Warum sich die Unternehmensvertreter gegen die Anwesenheit entschieden, darüber ließe sich einstweilen nur spekulieren. Fakt ist, dass sich Twitter-Chef Dorsey und Facebook-Managerin Sandberg kritischen Fragen stellen mussten. Danach zum Beispiel, wie sie den Schutz der Daten ihrer Nutzerinnen und Nutzer künftig besser garantieren wollen; wie sie potenzielle Einflussnahmeversuche auf die Meinungsbildung der US-Bevölkerung etwa durch Mächte wie Russland zu verhindern gedenken und ebenso die Verbreitung von Fake-News und das Erstellen von Fake-Accounts auf den eigenen Plattformen. Gegen Google hingegen konnten die Senatorinnen und Senatoren nur ein bisschen sticheln. Sie konnten etwa den neuerlichen Versuch der Firma verteufeln, in China Fuß zu fassen: Das kritisierten der Demokrat Joe Manchin und der Republikaner Tom Cotton. Fragen stellen konnten sie nicht: Wie zum Beispiel der Google-Algorithmus mit Fake-News umgeht, ob Google Geld von Firmen für Anzeigen erhalten hat, die unwahre Behauptungen verbreiteten, ob es gezielte E-Mail-Kampagnen über Gmail-Konten gab.
Im Prinzip passt das Fernbleiben zu der Strategie, die das Unternehmen seit den ersten Enthüllungen zu einer möglichen Beeinflussung der Wählerinnen und Wähler bei der US-Wahl 2016 zu verfolgen scheint: bloß nicht ins Scheinwerferlicht geraten. Als Facebook immer stärker in die Kritik geriet wegen Fake-News, gezielten Werbeanzeigen, Cambridge Analytica, blieb Google, abgesehen von der einen Entsendung des Hausjuristen zu der früheren Anhörung vor dem US-Senat, größtenteils still. Man kann es dem Unternehmen nicht verdenken - warum sich freiwillig in den Fokus der Öffentlichkeit begeben, wenn man nicht muss?
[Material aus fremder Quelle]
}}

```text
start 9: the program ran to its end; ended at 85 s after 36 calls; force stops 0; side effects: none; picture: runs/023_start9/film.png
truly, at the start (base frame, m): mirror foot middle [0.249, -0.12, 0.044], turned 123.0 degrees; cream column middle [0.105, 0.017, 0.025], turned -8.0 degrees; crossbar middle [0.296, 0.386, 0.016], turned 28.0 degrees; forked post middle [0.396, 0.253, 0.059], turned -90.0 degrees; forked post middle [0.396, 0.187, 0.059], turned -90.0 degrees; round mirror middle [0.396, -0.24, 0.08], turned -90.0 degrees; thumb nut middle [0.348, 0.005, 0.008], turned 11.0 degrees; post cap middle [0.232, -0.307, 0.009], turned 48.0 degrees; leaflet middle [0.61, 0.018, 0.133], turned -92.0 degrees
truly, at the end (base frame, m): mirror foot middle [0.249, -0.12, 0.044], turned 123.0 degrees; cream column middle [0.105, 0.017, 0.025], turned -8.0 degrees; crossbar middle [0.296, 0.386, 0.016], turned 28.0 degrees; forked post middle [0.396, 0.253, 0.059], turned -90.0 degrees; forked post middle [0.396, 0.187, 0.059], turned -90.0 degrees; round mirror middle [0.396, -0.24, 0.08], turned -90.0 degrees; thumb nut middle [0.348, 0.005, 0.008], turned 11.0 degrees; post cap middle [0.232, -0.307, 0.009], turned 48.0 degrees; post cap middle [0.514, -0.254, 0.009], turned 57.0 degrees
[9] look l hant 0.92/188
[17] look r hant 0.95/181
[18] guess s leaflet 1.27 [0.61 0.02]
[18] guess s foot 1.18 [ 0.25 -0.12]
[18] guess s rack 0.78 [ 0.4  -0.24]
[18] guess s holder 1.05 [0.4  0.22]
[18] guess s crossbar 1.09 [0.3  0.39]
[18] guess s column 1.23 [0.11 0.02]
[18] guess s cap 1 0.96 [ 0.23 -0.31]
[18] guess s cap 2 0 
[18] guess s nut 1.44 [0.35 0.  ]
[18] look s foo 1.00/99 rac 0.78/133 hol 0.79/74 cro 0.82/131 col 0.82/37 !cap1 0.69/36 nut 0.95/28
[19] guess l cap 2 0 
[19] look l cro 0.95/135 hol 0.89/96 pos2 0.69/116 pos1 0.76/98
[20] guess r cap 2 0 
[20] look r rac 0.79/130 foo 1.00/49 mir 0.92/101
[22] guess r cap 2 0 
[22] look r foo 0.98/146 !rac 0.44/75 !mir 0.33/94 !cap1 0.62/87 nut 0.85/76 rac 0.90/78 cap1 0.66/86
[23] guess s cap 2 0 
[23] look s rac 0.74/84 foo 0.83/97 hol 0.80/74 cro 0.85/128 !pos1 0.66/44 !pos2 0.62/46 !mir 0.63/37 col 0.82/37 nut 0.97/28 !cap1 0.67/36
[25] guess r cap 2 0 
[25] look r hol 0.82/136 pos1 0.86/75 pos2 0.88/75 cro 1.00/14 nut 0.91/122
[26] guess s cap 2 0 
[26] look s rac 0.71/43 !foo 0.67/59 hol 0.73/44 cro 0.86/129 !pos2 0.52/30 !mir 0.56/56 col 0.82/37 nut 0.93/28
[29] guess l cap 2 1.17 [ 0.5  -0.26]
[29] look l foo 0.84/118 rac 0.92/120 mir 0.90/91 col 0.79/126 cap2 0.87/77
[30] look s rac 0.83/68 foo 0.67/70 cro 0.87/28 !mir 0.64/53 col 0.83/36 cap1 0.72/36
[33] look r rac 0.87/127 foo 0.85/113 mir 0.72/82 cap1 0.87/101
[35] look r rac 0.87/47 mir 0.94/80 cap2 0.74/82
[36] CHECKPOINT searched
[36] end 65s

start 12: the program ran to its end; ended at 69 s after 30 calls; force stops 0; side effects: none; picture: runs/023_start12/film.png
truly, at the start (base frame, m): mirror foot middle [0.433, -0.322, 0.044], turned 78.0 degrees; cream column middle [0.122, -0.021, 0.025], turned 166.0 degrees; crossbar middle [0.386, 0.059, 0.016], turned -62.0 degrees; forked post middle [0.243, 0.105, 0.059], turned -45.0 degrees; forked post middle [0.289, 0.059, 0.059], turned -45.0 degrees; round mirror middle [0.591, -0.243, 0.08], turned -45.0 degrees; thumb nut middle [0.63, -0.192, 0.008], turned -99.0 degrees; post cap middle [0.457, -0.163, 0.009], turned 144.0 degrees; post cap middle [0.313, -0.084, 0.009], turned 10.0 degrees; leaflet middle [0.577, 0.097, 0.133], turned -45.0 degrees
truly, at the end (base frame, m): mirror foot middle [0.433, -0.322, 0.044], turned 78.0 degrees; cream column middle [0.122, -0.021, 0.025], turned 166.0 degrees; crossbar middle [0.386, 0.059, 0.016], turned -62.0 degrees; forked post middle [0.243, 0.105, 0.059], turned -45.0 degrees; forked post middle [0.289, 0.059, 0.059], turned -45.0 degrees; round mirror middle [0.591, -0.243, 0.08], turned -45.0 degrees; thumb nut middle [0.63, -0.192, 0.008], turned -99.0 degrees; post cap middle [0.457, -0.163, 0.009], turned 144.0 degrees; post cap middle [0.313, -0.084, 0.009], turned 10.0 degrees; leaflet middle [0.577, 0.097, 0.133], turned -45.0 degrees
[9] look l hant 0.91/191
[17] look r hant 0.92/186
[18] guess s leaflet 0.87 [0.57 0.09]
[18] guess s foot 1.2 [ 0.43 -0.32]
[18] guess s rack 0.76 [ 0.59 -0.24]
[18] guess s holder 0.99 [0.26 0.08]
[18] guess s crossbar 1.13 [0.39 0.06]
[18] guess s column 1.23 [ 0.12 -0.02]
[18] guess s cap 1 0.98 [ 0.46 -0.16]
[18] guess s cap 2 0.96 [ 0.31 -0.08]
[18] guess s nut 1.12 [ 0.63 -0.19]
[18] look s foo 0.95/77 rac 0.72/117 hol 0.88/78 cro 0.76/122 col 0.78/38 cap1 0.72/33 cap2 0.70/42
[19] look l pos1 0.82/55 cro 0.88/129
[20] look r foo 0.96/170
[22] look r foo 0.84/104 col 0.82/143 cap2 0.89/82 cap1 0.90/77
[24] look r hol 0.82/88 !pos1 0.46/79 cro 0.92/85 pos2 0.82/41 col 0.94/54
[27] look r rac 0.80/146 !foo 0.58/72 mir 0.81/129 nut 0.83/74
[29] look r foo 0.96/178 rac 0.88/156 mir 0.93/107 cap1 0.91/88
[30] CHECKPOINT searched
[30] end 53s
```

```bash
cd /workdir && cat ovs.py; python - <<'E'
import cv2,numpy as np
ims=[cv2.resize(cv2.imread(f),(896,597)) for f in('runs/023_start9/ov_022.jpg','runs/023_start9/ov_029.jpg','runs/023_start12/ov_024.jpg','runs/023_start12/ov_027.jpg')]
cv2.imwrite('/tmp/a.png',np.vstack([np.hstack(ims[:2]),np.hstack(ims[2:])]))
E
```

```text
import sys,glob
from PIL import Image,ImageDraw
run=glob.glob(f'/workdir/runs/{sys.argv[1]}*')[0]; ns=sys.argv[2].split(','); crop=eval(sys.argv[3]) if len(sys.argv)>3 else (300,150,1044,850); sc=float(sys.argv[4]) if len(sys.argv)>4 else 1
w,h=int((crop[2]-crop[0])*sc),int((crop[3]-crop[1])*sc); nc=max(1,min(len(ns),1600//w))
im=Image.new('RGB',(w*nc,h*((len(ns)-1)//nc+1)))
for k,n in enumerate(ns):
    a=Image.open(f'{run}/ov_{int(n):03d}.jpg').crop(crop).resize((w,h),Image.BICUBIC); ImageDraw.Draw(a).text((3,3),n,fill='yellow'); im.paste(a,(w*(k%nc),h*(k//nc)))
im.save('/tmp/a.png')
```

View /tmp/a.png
Doch das Fehlen bei einer derartigen Anhörung des US-Senats ist mehr als nur der Versuch, kritischen Fragen aus dem Weg zu gehen: Es ist eine kleine Machtdemonstration des US-Unternehmens. Vertreter der Firma, die die meistbenutzte Suchmaschine der Welt betreibt, halten es offenbar nicht für notwendig, sich öffentlich zu äußern. Das Prinzip erinnert an die Politik des leeren Stuhls, die Frankreich Mitte der Sechzigerjahre betrieb: Die französische Regierung schickte damals über Monate keinen Vertreter zu den Ratssitzungen der damaligen Europäischen Wirtschaftsgemeinschaft und verdeutlichte so Bedeutung und Einfluss des eigenen Landes. Das Fehlen von Google bei der Senatsanhörung sendet nun ein ähnliches Signal an die amerikanische Politik: Ihr könnt zwar eure Empörung äußern, aber wenn wir nicht mit euch reden wollen, dann reden wir halt nicht mit euch.
Eine öffentliche Auseinandersetzung weiter zu vermeiden, das könnte aber langfristig ein strategischer Fehler sein. Denn der Senat hat durchaus eine rechtliche Handhabe gegen die Google-Führungsriege. Hätte der Ausschussvorsitzende Burr eine Vorladung an Page oder Pichai geschickt, wäre diese bindend gewesen. Nur weil Burr diese Möglichkeit nicht ergriffen hat, heißt das nicht, dass er sie nicht in Zukunft erwägen wird. Es würde nicht gut aussehen, müsste Google geradezu gezwungen werden, vor dem Senat zu erscheinen.